Technical notes: Mahogany, satinwood, unidentified inlay; yellow-poplar (front rail’s middle lamination), white oak (hinged back rail), hickory (hinge pin), southern yellow pine (fixed back rail, glue blocks). The cuffs are veneered on all four sides and the front and sides of each leg stile are inlaid. Typical of Baltimore, both rear legs pivot outward on five-part hinges. The skirt rails consist of four horizontal laminations, the bottom two being comparable in height to each of the others. The lower of the two larger laminants is composed of two segments. The interior back is flush with the fly legs. The hinged outer rail is screwed to the interior one.

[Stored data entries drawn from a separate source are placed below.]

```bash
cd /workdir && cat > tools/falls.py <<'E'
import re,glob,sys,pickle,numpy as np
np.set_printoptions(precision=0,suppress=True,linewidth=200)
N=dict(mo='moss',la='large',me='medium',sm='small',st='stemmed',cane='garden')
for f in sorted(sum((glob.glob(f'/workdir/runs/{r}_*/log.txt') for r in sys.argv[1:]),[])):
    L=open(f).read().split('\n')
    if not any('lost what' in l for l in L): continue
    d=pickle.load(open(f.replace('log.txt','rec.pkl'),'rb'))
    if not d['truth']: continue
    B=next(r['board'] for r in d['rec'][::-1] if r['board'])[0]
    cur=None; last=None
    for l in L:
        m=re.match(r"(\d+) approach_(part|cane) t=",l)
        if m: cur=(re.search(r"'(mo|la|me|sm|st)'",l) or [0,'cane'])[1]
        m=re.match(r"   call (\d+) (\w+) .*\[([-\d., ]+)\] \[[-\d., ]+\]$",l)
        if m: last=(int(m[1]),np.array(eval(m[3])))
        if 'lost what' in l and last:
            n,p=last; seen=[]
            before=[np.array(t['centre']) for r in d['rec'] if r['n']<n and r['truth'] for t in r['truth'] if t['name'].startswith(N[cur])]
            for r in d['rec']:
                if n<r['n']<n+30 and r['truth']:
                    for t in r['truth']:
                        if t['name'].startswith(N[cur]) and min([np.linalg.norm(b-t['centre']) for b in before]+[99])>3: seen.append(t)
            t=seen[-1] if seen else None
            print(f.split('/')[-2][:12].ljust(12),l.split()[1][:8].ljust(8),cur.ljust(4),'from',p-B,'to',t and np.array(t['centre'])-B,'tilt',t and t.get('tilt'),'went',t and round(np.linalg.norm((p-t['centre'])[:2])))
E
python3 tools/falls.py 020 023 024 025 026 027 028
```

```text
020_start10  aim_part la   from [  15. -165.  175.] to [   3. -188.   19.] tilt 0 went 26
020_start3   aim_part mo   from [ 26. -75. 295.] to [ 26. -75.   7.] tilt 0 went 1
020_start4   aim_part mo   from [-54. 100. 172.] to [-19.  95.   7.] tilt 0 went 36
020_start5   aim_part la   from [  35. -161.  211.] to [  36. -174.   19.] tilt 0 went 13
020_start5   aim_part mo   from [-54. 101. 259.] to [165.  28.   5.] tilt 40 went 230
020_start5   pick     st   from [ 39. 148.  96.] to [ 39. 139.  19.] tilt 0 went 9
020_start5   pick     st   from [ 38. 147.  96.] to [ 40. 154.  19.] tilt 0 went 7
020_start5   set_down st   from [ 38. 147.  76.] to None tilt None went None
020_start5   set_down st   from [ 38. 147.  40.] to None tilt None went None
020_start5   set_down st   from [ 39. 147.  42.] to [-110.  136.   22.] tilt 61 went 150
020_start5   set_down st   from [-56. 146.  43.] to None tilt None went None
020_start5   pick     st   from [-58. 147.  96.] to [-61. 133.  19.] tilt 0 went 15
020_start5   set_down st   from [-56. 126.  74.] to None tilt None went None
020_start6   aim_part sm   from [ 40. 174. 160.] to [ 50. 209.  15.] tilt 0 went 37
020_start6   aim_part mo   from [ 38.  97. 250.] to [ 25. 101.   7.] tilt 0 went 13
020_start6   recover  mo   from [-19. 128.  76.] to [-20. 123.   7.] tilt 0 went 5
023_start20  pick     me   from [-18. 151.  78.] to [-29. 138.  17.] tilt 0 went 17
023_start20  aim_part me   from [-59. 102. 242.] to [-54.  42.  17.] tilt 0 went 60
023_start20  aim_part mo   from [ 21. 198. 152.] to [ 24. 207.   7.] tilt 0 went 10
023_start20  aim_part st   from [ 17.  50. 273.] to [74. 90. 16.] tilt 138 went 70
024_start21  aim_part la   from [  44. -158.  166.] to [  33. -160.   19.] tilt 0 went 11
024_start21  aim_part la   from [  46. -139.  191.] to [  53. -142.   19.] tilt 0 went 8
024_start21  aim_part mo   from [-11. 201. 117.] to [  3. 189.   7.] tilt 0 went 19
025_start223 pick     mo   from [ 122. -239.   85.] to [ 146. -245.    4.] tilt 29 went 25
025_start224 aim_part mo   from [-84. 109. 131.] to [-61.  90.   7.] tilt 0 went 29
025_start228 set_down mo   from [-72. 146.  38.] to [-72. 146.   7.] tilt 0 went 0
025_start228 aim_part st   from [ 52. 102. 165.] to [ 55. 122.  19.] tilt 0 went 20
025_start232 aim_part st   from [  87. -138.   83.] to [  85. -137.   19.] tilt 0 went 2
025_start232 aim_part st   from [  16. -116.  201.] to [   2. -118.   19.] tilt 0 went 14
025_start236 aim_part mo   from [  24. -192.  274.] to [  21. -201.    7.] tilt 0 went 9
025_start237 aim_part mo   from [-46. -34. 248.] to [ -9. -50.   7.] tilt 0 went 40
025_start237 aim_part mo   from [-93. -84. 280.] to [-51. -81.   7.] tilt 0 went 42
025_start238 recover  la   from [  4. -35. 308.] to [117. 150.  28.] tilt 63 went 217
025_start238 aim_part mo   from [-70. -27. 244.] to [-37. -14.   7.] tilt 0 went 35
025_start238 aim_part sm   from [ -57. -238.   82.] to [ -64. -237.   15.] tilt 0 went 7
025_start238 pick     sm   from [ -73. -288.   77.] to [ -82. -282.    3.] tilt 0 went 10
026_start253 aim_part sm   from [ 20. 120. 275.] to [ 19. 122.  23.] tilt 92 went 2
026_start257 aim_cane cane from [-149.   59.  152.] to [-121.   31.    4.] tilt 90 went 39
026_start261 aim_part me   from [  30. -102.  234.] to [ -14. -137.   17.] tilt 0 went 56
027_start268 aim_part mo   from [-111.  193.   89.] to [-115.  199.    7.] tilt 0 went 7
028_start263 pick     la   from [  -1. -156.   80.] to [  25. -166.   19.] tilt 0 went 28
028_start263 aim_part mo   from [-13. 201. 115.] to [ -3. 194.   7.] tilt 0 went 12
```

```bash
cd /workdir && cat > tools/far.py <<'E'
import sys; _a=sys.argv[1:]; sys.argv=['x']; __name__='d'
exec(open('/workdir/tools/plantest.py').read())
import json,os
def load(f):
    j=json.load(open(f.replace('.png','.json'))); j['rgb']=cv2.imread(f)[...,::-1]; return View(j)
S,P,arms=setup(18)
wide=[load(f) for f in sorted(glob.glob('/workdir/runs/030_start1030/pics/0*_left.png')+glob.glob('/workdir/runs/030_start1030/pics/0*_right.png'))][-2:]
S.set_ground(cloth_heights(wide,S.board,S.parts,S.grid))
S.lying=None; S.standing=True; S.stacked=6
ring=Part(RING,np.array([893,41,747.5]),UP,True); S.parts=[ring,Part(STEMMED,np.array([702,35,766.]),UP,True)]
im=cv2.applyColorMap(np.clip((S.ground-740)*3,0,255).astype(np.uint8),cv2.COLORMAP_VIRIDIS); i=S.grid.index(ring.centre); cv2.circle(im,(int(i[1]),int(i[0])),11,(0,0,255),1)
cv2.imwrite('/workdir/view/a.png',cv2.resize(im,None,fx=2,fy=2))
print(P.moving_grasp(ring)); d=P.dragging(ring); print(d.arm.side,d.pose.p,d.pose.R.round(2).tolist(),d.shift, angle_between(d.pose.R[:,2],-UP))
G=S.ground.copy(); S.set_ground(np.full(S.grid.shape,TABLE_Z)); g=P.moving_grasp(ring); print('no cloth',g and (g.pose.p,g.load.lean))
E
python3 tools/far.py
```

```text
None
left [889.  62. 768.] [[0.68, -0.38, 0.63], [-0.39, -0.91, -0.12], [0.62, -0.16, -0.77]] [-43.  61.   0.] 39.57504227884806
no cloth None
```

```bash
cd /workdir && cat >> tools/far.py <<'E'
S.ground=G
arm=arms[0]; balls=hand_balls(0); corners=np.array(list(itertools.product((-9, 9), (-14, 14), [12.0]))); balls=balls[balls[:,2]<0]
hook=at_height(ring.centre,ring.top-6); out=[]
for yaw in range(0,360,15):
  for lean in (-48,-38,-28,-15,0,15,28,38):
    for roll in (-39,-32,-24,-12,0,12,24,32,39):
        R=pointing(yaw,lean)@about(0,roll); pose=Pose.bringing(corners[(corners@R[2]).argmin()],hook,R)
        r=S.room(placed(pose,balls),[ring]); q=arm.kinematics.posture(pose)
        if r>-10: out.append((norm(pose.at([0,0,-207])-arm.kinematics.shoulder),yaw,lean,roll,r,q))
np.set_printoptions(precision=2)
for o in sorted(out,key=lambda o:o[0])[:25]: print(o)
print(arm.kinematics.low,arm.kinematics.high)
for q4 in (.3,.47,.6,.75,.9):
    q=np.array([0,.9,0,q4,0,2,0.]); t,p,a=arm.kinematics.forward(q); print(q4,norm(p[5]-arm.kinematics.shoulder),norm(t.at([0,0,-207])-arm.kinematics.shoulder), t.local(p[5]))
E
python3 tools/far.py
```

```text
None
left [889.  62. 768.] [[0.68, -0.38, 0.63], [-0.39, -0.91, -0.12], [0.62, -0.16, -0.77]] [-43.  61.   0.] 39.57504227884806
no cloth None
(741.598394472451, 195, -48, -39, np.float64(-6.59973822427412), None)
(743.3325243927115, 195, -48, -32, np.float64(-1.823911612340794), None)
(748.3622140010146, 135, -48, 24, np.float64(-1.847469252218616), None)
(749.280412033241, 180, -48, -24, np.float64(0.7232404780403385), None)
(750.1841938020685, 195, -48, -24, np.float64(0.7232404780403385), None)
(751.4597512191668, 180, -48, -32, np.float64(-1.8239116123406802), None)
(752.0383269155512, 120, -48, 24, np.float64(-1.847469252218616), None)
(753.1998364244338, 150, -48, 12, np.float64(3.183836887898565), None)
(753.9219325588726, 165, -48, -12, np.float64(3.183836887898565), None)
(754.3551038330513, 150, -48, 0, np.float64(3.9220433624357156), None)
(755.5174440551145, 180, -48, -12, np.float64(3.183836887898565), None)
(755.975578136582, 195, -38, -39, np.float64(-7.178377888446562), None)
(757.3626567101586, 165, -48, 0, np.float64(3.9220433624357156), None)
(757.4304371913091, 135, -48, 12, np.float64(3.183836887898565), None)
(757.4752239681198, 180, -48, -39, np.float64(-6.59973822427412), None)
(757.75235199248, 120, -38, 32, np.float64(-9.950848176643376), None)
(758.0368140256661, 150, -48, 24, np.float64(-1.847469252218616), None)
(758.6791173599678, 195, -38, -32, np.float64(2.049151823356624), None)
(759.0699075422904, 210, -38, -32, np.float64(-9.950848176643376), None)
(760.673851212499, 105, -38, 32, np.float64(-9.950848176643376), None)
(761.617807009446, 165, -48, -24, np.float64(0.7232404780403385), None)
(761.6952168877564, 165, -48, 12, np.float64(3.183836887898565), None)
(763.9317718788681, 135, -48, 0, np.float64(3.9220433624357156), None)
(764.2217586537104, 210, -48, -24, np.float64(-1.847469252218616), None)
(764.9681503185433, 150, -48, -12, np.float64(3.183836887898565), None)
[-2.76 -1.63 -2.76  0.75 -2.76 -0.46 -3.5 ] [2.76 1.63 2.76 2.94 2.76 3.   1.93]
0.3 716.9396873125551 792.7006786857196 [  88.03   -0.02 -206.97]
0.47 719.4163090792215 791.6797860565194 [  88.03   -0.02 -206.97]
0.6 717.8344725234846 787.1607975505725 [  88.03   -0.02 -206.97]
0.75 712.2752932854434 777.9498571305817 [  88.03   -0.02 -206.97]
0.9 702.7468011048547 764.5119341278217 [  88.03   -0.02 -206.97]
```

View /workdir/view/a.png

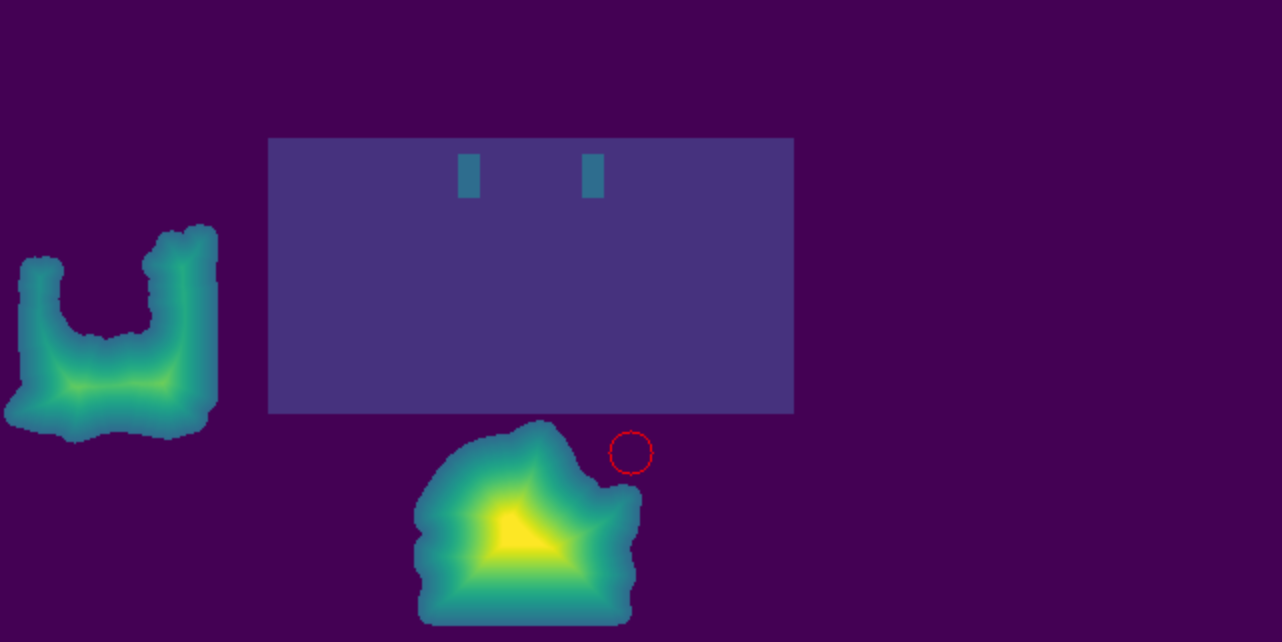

A single, leaf-edge helps secure the opened top. The playing surface corresponds to George Hepplewhite’s recommendation that it be “lined with green cloth.” (Hepplewhite 1969, p. 12). Underneath is a typed label: “641-From Auction of L.G. Myers Collection of Early American Furniture at American Art Association Rooms, February 26th, 1921.... This is the finest American-made table of the type that has come down to the writer’s knowledge. It was found in Maryland, but is doubtless of Philadelphia origin.”
Related examples: Baltimore 1947, pp. 24–25, no. 1; Montgomery 1966b, pp. 325–26, no. 291; Antiques 91 (January 1967), p. 113.
Book excerpt: David B. Warren, Michael K. Brown, Elizabeth Ann Coleman, and Emily Ballew Neff. American Decorative Arts and Paintings in the Bayou Bend Collection. Houston: Princeton Univ. Press, 1998.
ProvenanceLouis Guerineau Myers (1874–1932), New York; consigned to [American Art Association, Anderson Galleries, New York, February 26, 1921, lot 641]; purchased by Miss Ima Hogg, 1921; given to MFAH, 1969.